对乳腺癌,我主张综合疗法,在手术、放疗、化疗的过程中,坚持不断吃中药。手术虽然做得越彻底越好,但手术是双刃剑,病灶处切面越大对人的损伤也越大。手术后人的元气亏了,非常虚弱,这时用中药调理,就能不断扶助正气,使得她尽快提高自身的免疫功能。到我父亲和我这里来看的很多乳腺癌病人,都是省内大医院的西医权威人士介绍过来的,他们对病人介绍说:“你在我这里的治疗告一段落了,现在你再去找中医,找何任去吧。”西医治疗,同时用中药调理,这种整体疗法往往能达到最好的治疗效果,能提高肿瘤病人的生活质量和生存期,所以很多高明的西医并不排斥中医。
乳腺癌的病人,要服用三苯氧胺的药抑制体内雌激素的水平,这个药照理要吃5年,有的病人会出现GPT增高,脂肪肝,有的会子宫内膜增厚,月经都不来了,病人的情绪会很烦躁。对这种病人,我有充分的心理准备,根据病人出现的病状,随症诊治。得乳腺癌的病人往往都蛮年轻,一得这个病,局部淋巴清扫,整个乳房一下子全端掉了,人也会一下子就没自信了,精神很颓废。于是,我就让恢复得好的病人来现身说法,让病友之间交流一下。有的病人不愿意把自己的隐私公开,比较开朗的病友,就可以起到安慰新病人的作用——“哎,你慌啥西啦,我在何医师这里吃了15年的药,我现在不是蛮好吗!”这样一句话,往往比医生磨破嘴皮说一千句话都还顶用。
再谈谈妇科、内科这一块吧。
妇科的常见病,如卵巢囊肿,发病率也很高,往往一侧刚拿掉剥离了,另一侧又长出来了。有的人不愿意再去开刀,她也会到我这儿来服用中药;有的人就能通过吃中药让病灶消失掉。这种病例也很多,父亲和我都有这方面的经验方。
随着时代的发展,难治的内科病也不断增多。

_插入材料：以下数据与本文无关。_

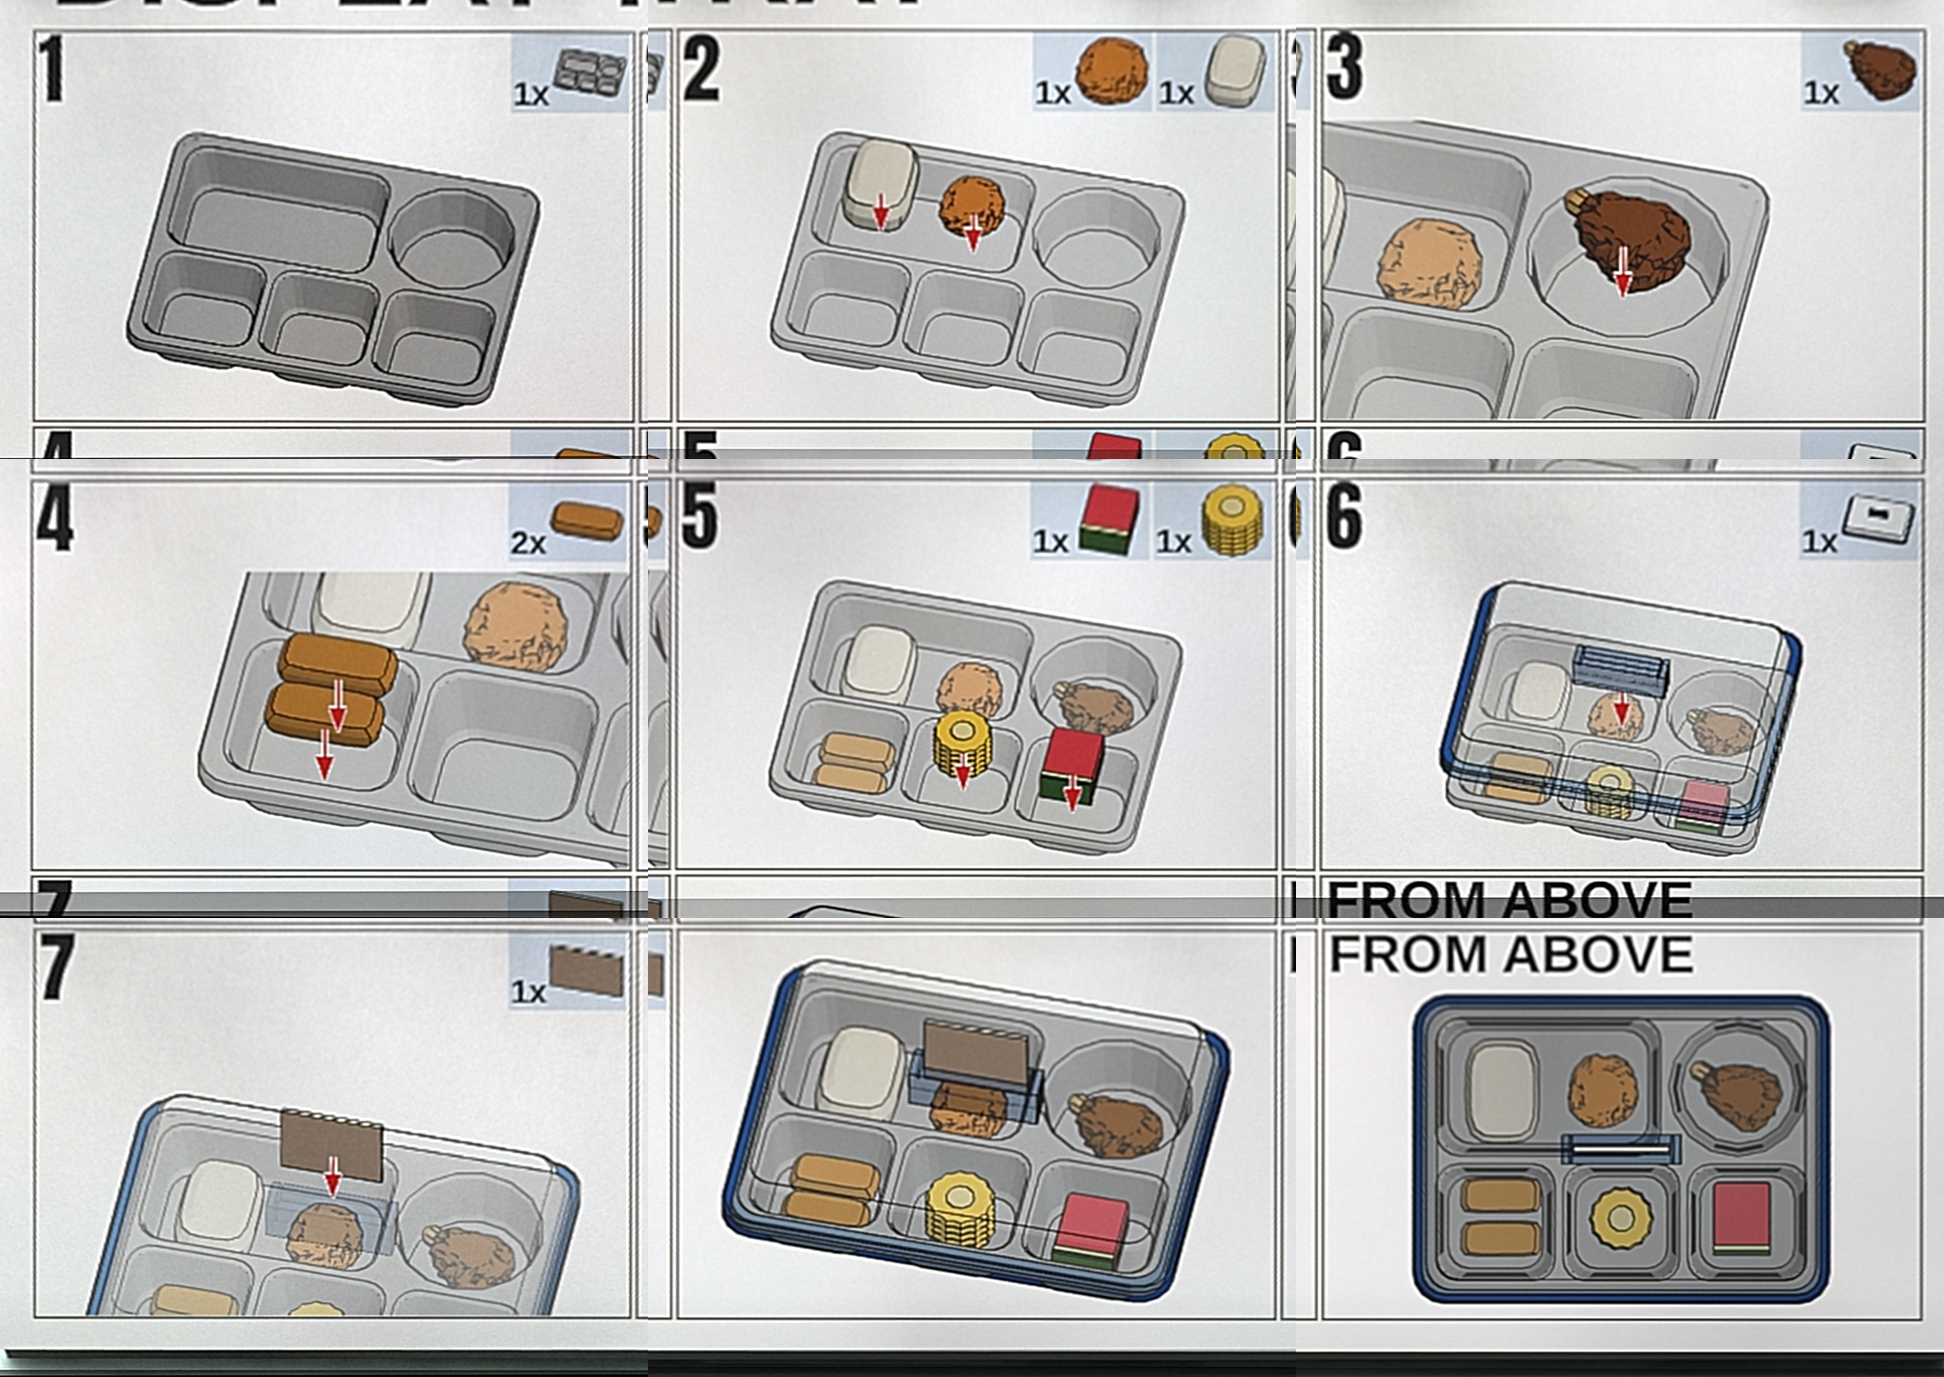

譬如说对脏器移植后来就诊的病人,一方面需要中药促进抗排斥的作用,使移植的肝脏、肾脏或心脏都能稳稳当当地安家落户;另一方面要用中药解决脏器移植后出现的生理或心理方面的问题,因此对中医的选方用药提出了更高的要求。我们在临床上反复探索,找到了一些既能改善排斥反应,又能解决临床症状的方法,为相当一部分脏器移植后的病人解除了病痛,心里感到很高兴。
面对疾病,我自己感觉,不管得了什么毛病,哪怕是得了癌症,心理上自己不能先垮掉。父亲把高尚的医术毫无保留地传授给我们,同时他还教会我们怎么做人——谁都说不准这辈子会生什么病,医生自己得肿瘤的也很多,目前肿瘤也不一定能根治。但是,只要带病延年,生活得有质量,10年20年人都在,活得开心,也能做一些力所能及的活,不是也蛮好吗?